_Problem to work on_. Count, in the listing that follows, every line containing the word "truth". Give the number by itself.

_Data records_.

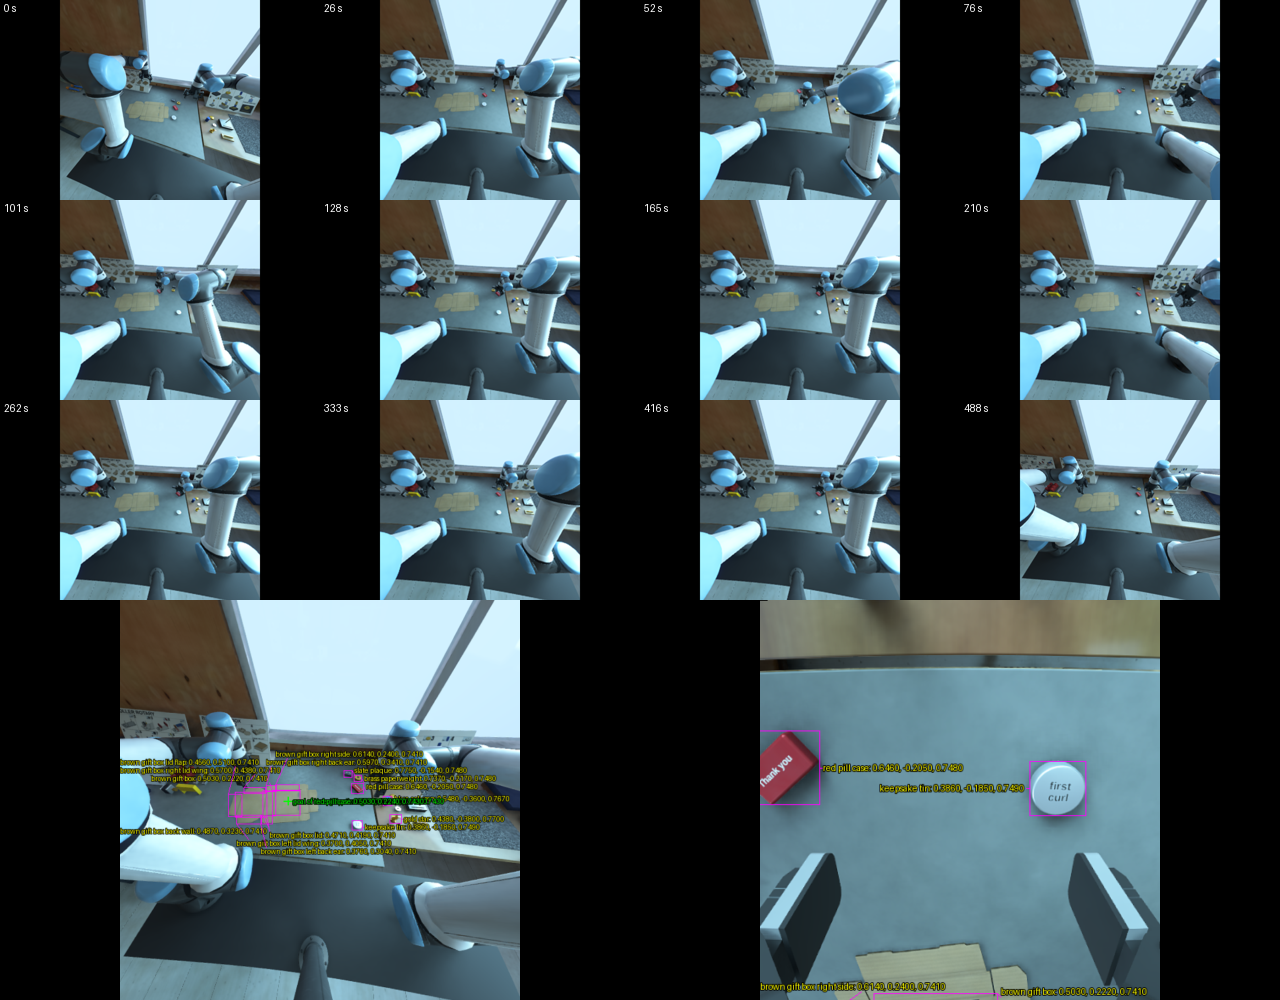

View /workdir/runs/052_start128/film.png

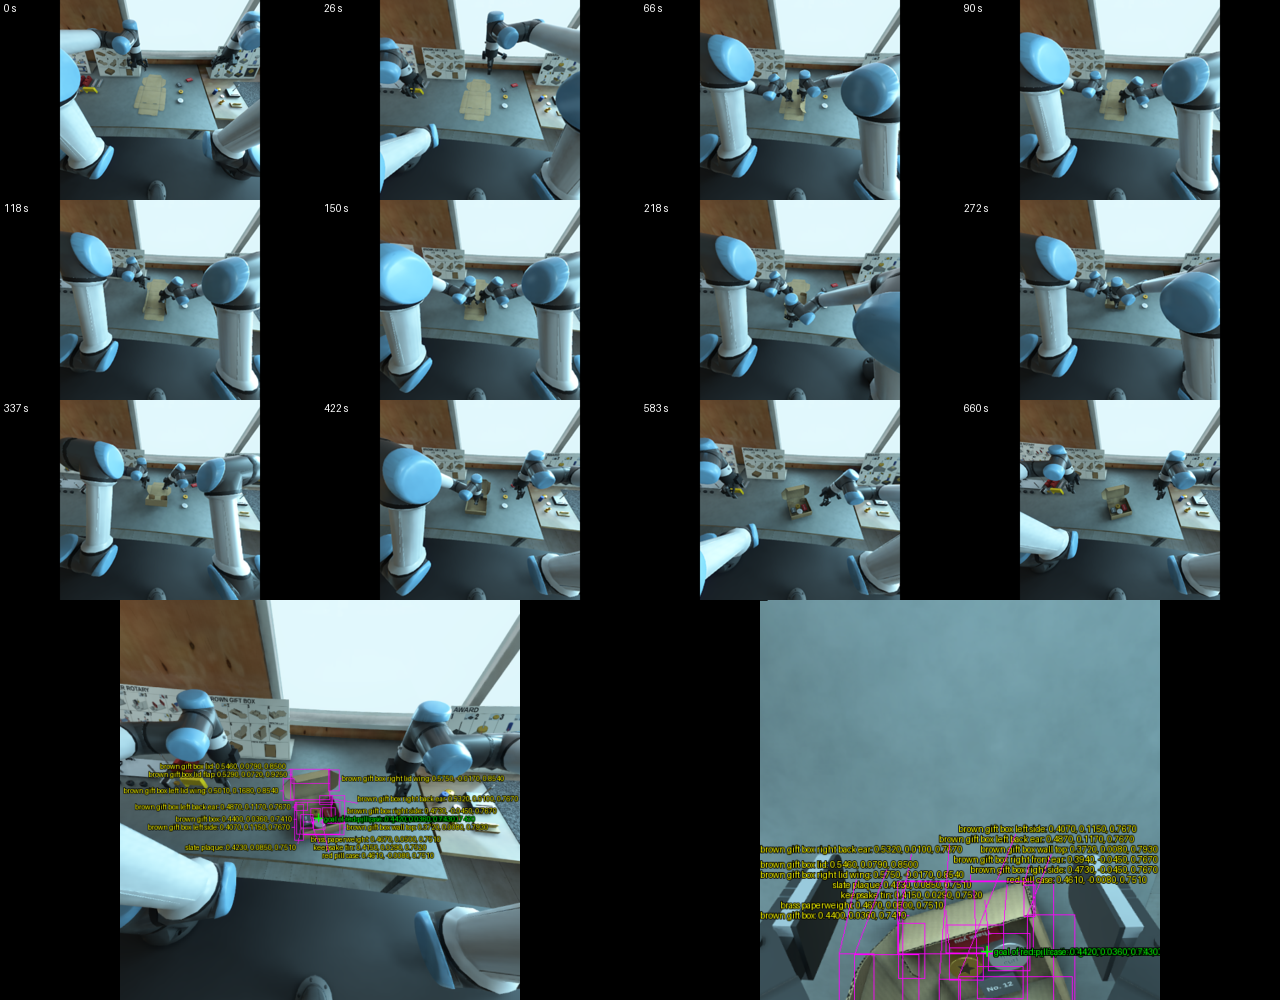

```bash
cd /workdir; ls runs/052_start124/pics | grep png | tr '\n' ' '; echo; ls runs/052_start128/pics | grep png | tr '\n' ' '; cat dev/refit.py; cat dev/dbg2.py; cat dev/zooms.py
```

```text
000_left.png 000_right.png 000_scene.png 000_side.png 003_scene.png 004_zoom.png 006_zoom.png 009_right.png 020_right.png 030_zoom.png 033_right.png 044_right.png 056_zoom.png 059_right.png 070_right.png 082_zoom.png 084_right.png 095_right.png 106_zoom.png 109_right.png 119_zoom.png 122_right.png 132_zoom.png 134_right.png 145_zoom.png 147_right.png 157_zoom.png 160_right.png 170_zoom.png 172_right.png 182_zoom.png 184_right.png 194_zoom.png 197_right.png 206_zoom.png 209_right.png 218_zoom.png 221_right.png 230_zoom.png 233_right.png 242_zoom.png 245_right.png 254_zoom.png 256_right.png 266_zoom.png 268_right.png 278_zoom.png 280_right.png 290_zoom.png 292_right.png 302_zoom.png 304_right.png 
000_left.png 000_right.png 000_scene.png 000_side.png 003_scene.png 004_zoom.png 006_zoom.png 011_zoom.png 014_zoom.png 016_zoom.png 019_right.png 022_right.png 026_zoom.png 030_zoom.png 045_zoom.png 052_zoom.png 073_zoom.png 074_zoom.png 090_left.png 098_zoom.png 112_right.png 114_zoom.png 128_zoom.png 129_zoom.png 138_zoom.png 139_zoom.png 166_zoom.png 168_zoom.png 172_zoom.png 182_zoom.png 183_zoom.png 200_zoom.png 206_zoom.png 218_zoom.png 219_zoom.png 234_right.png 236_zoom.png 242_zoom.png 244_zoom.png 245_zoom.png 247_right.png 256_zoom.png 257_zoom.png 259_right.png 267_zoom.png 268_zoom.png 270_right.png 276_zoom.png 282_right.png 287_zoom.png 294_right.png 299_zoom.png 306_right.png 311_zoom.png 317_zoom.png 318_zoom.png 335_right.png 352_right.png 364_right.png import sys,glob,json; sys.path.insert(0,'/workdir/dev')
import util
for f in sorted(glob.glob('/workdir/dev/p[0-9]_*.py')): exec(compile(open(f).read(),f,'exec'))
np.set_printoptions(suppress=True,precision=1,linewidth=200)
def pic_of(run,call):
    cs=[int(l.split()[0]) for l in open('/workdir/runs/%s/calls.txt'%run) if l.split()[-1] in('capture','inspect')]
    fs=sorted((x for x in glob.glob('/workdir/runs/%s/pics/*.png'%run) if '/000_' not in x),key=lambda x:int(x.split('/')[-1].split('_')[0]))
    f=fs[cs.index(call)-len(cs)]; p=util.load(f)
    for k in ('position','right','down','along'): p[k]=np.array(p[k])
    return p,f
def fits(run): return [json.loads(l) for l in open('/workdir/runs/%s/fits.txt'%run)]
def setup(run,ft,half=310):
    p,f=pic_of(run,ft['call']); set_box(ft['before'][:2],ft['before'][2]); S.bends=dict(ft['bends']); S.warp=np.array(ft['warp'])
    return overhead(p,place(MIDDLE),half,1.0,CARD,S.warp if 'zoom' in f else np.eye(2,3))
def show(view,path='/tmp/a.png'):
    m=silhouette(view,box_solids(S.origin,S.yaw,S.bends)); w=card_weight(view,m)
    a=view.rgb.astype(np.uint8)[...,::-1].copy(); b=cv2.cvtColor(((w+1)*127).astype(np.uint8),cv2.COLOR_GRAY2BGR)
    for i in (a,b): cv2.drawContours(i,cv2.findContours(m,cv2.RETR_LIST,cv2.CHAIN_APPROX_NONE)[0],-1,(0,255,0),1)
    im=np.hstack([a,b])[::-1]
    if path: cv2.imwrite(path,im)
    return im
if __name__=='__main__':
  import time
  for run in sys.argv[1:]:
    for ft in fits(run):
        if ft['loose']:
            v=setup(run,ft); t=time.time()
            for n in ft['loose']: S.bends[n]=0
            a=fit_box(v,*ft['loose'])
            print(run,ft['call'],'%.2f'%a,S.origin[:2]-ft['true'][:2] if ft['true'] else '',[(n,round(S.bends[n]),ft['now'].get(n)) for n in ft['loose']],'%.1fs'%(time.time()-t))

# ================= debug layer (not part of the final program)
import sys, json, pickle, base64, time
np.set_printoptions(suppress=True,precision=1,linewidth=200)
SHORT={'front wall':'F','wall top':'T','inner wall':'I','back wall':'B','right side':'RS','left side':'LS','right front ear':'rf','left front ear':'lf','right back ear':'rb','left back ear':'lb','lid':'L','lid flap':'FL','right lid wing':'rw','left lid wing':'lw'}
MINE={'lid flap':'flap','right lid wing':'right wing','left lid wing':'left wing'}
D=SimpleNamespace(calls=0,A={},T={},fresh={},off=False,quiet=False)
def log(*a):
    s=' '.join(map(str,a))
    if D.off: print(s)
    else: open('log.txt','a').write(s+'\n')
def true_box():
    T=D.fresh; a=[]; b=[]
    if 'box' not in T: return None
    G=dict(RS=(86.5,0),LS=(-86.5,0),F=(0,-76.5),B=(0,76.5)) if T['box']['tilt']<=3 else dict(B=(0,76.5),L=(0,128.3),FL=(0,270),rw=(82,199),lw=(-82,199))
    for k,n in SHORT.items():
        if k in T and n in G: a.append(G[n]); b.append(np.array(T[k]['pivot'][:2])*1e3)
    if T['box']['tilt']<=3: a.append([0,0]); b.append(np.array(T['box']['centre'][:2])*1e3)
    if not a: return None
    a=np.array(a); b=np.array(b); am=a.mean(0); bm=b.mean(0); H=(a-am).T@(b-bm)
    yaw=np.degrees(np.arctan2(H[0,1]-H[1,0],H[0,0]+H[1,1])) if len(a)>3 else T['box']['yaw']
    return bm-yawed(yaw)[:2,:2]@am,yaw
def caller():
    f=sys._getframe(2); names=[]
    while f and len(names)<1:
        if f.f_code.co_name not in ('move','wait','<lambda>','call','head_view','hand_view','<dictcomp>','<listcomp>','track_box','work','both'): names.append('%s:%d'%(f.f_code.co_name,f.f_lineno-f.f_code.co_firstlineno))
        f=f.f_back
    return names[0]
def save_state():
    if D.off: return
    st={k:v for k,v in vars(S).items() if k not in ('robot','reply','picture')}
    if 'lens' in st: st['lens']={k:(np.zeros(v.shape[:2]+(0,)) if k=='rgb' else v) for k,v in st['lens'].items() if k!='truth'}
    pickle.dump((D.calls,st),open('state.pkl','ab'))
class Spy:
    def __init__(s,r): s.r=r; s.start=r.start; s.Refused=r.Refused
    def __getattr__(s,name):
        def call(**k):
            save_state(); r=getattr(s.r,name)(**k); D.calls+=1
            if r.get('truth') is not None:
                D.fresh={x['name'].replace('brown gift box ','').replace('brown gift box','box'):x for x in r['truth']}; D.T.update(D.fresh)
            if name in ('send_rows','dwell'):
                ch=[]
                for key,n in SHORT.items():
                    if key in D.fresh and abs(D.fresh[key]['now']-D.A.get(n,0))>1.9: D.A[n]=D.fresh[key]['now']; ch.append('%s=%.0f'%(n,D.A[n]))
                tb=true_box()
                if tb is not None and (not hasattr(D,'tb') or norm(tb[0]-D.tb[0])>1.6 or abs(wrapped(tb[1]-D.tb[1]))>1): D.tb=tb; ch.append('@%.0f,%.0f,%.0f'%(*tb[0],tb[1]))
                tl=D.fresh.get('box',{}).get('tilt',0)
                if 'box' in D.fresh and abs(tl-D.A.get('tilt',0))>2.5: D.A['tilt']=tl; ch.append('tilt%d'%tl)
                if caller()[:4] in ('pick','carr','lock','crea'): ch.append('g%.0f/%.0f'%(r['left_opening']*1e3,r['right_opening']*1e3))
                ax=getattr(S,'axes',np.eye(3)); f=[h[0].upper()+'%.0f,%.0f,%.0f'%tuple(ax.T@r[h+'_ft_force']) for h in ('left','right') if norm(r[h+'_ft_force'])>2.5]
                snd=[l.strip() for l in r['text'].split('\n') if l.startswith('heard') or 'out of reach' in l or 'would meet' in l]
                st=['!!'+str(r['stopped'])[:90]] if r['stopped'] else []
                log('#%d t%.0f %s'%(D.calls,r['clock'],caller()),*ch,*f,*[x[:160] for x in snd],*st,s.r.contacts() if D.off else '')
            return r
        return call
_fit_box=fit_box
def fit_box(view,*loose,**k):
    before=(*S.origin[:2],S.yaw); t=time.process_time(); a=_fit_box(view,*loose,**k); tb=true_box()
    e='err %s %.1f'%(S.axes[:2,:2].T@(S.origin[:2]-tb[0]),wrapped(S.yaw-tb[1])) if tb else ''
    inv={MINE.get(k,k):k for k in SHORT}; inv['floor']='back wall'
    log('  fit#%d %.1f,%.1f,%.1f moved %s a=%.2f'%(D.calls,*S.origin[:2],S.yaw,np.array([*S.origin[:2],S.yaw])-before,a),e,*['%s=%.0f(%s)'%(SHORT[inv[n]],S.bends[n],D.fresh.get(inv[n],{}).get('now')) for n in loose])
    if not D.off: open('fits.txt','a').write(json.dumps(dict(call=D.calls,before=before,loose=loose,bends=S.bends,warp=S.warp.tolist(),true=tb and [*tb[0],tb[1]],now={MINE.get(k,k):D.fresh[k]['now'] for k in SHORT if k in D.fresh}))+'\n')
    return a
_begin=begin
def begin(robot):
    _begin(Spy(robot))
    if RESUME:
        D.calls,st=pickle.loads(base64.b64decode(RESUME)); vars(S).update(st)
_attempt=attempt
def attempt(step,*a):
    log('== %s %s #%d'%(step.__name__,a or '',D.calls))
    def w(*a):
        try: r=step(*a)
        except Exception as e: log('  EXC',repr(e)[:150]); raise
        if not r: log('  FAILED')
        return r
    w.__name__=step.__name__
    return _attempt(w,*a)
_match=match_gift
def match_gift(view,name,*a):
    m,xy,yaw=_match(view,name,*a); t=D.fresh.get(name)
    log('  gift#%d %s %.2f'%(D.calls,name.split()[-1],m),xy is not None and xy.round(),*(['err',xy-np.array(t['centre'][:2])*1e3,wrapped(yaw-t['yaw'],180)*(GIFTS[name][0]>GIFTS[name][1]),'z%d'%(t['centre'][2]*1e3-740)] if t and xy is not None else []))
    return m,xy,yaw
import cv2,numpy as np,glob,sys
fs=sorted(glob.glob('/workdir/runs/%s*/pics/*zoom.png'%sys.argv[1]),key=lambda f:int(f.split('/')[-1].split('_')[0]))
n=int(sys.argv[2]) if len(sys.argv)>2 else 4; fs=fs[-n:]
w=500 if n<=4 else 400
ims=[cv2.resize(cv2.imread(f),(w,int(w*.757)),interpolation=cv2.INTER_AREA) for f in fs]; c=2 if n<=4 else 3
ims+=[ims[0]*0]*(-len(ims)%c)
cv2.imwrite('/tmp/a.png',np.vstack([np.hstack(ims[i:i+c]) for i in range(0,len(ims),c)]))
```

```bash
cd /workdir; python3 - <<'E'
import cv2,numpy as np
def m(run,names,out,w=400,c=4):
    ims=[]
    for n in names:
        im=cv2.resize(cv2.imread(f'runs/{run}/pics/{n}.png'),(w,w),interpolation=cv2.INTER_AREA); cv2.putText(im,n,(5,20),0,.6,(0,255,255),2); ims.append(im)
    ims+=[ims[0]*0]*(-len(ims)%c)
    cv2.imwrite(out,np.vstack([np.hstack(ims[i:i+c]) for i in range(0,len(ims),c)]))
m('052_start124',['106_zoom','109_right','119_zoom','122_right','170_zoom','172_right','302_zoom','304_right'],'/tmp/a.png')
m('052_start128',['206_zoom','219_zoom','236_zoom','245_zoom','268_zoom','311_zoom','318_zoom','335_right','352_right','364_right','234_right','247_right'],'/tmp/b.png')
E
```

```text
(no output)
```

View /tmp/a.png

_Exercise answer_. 3